Leptodactylus diedrus
- Conservation status: Least Concern (IUCN 3.1)

Scientific classification
- Kingdom: Animalia
- Phylum: Chordata
- Class: Amphibia
- Order: Anura
- Family: Leptodactylidae
- Genus: Leptodactylus
- Species: L. diedrus
- Binomial name: Leptodactylus diedrus Heyer, 1994

= Leptodactylus diedrus =

- Authority: Heyer, 1994
- Conservation status: LC

Species of frog

Leptodactylus diedrus is a species of frog in the family Leptodactylidae. Its local name is sapito confuso ("confused toadlet"). It is found in northwestern Amazon Basin in Brazil, Colombia, Venezuela, and Peru.

==Description==
Male Leptodactylus diedrus grow to a snout–vent length of 30–40 mm and females to 34–48 mm.

==Habitat==
This frog is found in rocky habitats inside forests.
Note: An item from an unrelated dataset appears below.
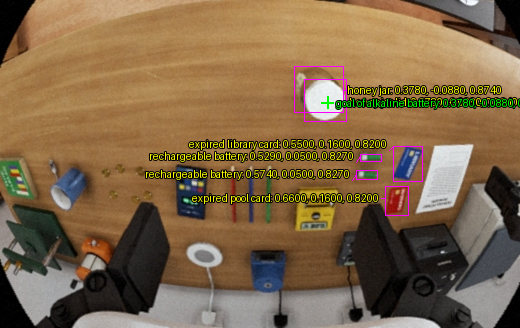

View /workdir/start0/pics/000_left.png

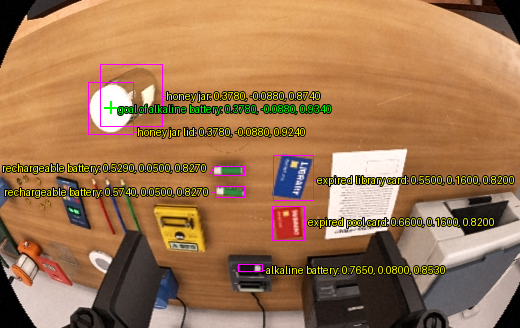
Scientists have observed the frog between 0 and 400 meters above sea level. It has been reported in several protected places.

==Reproduction==
The female frog deposites eggs in a foam nest in lentic water.

==Threats==
The IUCN classifies this species as least concern of extinction. In some parts of its range, it faces habitat loss to in favor of agriculture and livestock grazing.